ITALY: A Roman holiday proved a little too dramatic for one French family recently, writes Paddy Agnew

ITALY: A Roman holiday proved a little too dramatic for one French family recently, writes Paddy Agnew

The Serge family from Toulouse, France are unlikely ever to forget their Italian holiday in the summer of 2004. They travelled to the Eternal City doubtless dreaming of a Roman Holiday along Gregory Peck and Audrey Hepburn lines. In the end, they found themselves in a version of Roman Polanski's Frantic as they unwittingly got caught up in the police killing of Italy's most wanted fugitive.

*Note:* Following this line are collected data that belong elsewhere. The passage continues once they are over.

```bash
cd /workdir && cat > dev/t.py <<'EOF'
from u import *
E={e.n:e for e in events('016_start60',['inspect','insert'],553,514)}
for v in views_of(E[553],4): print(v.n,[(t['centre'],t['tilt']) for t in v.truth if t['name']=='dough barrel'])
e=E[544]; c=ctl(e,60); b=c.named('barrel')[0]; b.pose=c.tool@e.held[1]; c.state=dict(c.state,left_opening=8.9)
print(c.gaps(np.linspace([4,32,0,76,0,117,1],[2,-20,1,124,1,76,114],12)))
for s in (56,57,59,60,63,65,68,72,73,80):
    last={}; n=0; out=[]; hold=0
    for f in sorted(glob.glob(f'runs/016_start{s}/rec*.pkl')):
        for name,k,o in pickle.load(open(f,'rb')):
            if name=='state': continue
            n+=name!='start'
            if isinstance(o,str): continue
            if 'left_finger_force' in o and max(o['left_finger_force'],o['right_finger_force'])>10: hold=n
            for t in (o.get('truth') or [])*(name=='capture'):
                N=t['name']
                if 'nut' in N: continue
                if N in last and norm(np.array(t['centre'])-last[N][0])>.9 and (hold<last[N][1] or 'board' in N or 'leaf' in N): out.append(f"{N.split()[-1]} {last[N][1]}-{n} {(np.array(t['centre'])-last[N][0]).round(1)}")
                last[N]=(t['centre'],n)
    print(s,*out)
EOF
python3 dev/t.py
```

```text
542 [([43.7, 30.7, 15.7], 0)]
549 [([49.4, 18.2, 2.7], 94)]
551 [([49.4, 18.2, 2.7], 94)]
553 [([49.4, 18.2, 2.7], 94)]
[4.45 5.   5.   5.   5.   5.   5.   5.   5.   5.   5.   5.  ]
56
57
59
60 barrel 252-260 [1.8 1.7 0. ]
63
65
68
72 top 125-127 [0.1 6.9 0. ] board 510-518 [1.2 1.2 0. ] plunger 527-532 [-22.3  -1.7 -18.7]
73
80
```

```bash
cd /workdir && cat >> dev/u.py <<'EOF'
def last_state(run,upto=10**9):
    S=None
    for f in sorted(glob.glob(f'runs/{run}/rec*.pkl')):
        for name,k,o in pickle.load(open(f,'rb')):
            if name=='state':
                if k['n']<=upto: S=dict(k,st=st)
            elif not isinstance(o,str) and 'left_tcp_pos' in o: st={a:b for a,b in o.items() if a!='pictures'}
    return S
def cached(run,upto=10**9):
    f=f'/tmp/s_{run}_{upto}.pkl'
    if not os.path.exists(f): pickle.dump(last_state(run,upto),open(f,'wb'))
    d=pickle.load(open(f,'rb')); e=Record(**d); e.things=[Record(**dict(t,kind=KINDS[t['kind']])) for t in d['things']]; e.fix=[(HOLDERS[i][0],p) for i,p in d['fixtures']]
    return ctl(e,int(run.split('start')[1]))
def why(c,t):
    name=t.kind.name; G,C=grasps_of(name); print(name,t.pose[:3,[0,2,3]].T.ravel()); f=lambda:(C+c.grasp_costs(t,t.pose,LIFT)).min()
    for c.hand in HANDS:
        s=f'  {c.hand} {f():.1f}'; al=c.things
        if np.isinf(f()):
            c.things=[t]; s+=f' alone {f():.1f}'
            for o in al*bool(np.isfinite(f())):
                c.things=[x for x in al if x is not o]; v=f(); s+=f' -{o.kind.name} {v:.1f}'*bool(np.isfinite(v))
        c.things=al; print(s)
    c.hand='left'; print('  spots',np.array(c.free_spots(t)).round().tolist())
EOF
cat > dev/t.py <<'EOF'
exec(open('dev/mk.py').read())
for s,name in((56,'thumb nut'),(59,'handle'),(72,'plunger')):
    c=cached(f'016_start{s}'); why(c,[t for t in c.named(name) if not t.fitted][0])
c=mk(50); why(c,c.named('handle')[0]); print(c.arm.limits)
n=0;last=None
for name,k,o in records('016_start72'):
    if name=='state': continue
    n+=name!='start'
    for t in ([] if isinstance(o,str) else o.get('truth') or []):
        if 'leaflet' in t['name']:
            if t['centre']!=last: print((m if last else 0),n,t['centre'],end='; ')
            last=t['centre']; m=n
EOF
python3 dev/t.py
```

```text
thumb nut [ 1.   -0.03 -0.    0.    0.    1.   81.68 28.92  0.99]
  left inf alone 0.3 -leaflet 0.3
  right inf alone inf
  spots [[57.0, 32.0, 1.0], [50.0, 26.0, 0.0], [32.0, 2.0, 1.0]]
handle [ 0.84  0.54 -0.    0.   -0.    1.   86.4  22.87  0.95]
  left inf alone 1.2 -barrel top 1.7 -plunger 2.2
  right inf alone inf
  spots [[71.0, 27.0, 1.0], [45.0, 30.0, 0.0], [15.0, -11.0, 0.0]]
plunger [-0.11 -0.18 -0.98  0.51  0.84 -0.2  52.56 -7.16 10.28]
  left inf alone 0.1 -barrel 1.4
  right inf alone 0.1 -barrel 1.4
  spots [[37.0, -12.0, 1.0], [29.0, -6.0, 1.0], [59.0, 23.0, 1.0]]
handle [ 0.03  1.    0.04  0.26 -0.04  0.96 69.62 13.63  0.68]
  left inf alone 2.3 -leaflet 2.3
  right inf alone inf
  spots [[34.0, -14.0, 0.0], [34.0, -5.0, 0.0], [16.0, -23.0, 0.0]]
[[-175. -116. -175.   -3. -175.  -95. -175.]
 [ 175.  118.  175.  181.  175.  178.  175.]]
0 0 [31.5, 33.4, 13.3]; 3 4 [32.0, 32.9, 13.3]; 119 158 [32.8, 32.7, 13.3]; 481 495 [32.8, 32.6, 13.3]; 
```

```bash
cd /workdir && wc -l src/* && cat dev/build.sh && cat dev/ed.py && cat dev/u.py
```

The Serges, Jean-Louis, Anne Jeanne and their three children, were out on the tourist trail recently, looking at the Circo Massimo, site of chariot racing in ancient Rome, when the suffocating heat prompted them to seek refuge and refreshment at a little nearby kiosk, selling water melon and soft drinks. They were not to know it but their paths were about to cross with that of Luciano Liboni, Italy's most wanted man.

The most recent chapter in the life and death of Liboni had begun on July 22nd in the tiny Marche town of Pereto di Sant'Agata. Liboni, who escaped from prison two years ago whilst serving an eight year sentence for a variety of armed robbery crimes, had driven up to a little bar in the village on a motor bike that turned out to be stolen.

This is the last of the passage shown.